The most powerful way to make sense out of a senseless death may well be to make an evocative documentary. “The Internet’s Own Boy: The Story of Aaron Swartz” depicts the life of 26-year-old Aaron Swartz, who committed suicide last year after being threatened with the possibility of a 35-year prison sentence for downloading millions of academic papers from MIT, with no specific motive other than possibly releasing them into the public domain.

After showings at Sundance and SXSW, the film is now in limited theatrical release and also available for purchase and rental online (no, it’s not free; those cost $9.99 and $6.99, respectively).

Swartz was a self-taught programmer and activist who helped create the RSS feed format, Creative Commons copyright licensing, the community news site Reddit, and a successful Internet campaign against the proposed copyright law known as SOPA in 2012. His death in 2013 was a big shock to the tech community, making him a martyr for the cause of Internet freedom.

Those close to Swartz have placed some of the blame for his death on overzealous prosecutors and MIT’s handling of the affair. Documentary maker Brian Knappenberger brings that point of view to the film via interviews with Swartz’s family, friends and allies. But he fails to balance it by talking to the prosecutors involved, or representatives from MIT or academic archive JSTOR. He also depends a little too much on scenes of pouring rain and music cues to dictate emotion.

Still, this is an emotional story, and one worth watching. It’s a compelling look at Swartz’s evolution from a bright kid to a driven activist with prescient concerns about government surveillance and corruption.

The Internet’s Own Boy: The Story of Aaron Swartz – Trailer from FilmBuff on Vimeo.


So, I'm supposed to pay $10 to view an Internet film about a guy who thought that things on the Internet are supposed to be free, and killed himself because others threatened to put him in prison for his thievery?

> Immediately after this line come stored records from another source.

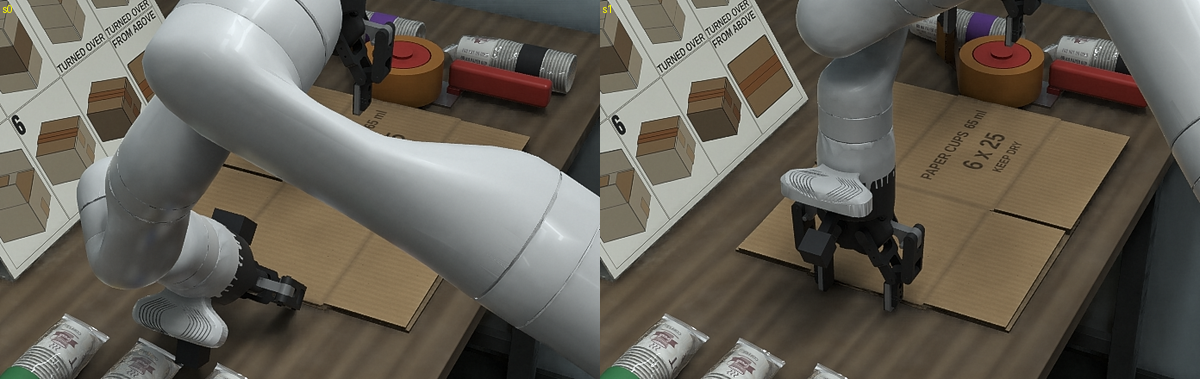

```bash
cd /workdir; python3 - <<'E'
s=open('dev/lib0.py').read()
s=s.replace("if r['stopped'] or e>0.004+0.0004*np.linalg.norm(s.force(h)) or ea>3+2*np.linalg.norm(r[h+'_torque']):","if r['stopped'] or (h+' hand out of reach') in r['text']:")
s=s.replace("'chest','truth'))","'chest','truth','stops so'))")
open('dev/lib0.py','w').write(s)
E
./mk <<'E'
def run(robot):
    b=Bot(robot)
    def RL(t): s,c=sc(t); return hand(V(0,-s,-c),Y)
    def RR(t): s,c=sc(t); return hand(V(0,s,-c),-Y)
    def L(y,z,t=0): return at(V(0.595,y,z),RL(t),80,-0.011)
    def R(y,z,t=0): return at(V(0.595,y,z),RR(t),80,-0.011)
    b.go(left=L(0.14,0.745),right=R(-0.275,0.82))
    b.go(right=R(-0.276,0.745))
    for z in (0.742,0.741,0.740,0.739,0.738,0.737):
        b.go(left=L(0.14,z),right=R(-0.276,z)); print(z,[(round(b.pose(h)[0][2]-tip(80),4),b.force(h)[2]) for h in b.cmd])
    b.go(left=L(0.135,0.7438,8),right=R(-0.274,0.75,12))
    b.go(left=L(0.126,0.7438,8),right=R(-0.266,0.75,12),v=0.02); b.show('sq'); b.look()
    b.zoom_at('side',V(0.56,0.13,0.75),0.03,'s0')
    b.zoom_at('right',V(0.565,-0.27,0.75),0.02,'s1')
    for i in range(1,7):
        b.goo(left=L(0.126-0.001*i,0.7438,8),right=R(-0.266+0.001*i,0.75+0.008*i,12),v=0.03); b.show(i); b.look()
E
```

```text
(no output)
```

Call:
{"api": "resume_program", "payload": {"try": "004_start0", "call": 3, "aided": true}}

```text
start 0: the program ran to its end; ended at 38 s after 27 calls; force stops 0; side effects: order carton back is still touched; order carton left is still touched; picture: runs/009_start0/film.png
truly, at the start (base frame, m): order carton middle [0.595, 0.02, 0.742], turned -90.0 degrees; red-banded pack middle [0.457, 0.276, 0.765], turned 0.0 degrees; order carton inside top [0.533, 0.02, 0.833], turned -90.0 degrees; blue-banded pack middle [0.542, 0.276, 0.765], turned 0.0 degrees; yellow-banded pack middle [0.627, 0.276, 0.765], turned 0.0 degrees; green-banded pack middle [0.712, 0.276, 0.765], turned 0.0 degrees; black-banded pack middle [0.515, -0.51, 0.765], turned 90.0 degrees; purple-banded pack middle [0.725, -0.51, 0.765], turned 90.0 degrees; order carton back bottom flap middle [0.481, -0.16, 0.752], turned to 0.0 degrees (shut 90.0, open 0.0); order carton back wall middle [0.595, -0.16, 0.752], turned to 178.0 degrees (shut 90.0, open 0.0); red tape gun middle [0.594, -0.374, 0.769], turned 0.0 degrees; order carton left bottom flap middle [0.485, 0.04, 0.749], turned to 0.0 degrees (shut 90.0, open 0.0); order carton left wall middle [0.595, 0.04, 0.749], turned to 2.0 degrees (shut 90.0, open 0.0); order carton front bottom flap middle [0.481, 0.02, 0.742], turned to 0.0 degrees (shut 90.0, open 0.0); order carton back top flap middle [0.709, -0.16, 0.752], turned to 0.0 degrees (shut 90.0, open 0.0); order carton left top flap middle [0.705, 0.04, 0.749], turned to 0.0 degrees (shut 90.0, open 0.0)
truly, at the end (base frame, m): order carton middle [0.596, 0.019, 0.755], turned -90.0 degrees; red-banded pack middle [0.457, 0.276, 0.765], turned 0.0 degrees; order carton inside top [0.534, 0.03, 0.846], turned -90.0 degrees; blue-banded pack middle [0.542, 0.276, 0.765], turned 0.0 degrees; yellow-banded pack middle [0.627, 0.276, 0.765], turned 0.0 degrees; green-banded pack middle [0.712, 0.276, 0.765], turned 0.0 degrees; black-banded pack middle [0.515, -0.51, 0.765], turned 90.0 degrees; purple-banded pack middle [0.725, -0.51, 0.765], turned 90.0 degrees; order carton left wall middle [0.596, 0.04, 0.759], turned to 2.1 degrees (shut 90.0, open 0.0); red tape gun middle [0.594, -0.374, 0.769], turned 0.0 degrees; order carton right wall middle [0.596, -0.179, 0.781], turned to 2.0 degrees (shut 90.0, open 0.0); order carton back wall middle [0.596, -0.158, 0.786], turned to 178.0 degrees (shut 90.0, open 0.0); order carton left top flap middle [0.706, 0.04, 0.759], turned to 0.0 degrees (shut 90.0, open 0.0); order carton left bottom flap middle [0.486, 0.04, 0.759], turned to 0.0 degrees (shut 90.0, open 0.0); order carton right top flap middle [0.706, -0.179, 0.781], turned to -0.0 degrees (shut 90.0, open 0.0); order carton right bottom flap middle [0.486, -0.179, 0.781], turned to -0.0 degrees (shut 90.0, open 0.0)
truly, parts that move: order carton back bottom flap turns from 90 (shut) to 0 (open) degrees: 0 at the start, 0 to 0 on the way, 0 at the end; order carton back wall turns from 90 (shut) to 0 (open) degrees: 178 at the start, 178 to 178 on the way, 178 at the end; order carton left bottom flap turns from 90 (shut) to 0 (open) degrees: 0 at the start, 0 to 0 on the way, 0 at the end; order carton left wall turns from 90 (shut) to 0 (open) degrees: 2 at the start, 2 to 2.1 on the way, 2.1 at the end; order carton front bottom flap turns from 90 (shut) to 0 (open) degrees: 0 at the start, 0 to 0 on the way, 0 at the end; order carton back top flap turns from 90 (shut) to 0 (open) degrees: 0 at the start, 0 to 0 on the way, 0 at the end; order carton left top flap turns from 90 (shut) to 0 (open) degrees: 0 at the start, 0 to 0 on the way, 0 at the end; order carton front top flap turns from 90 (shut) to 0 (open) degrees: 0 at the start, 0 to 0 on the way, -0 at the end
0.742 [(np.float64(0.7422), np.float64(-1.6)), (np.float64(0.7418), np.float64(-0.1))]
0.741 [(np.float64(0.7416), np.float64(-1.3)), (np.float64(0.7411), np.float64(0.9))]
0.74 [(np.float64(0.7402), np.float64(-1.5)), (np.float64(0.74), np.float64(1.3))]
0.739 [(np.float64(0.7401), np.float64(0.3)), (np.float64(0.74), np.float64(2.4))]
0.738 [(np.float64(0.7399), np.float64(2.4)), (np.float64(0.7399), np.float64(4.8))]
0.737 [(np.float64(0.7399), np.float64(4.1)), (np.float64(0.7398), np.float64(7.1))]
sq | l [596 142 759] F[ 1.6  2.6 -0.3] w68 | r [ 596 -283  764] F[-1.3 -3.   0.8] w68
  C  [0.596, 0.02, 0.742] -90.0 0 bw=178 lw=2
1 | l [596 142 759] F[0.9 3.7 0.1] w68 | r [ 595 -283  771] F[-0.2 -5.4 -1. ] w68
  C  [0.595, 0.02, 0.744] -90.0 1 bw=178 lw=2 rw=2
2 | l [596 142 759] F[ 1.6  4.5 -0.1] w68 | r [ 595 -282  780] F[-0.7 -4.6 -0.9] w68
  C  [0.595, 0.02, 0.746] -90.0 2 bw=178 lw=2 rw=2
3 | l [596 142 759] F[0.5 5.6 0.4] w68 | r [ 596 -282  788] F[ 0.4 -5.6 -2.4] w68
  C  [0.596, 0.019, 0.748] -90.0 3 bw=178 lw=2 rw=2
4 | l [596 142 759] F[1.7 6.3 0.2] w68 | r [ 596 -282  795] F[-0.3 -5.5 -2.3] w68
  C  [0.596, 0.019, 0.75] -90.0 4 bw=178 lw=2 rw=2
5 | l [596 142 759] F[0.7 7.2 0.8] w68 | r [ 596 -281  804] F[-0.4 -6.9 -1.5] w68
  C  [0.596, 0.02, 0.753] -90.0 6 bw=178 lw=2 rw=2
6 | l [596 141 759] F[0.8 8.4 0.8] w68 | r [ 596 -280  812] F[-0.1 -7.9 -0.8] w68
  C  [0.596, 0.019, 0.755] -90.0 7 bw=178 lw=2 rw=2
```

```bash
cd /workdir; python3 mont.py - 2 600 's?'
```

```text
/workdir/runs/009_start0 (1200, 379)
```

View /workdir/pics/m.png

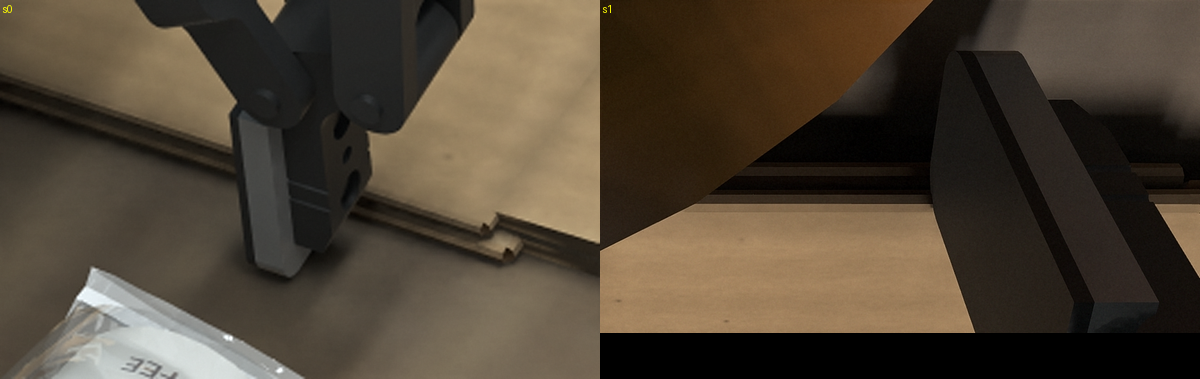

Film makers repeatedly asked prosecutors or someone representing them to be interviewed for the film. They would not respond to any attempts to contact them. As for Aaron's "crime" this was the equivalent to being caught going 10 miles over the speed limit and being charged with attempted murder. He was threatened with 50 years in prison and a $1 million fine for downloading academic papers in order to put them into the public domain where they belonged. In fact, the service that he downloaded from asked that he not be prosecuted and ended up putting 4.5 million documents into the public domain where they should have been all along. Aaron's "crime" would have netted him no financial gain under any circumstance. They estimated that the damages to the firm that held the papers was $50,000. Yet prosecutors insisted he plead guilty to federal charges which would have branded him a felon for the rest of his life. They drained his bank account. And they insisted on a prison term. Let's contrast this with the banking scandals occurring at roughly the same time. Bankers were found guilty of money laundering, rate fixing, fraud, etc., to the tune of billions for their own gain. Do you know how much time they spent in prison? Not one U.S. banker spent even one day in jail. And they were fined an amount that was less than the profits they made from their crimes. THAT my friend is how justice works when you are wealthy and have powerful corporate connections. When you are a poor, depressed, young man with no corporate connections, you are a sitting duck for any type of treatment a blood-thirsty, overzealous prosecutor wishes to dole out.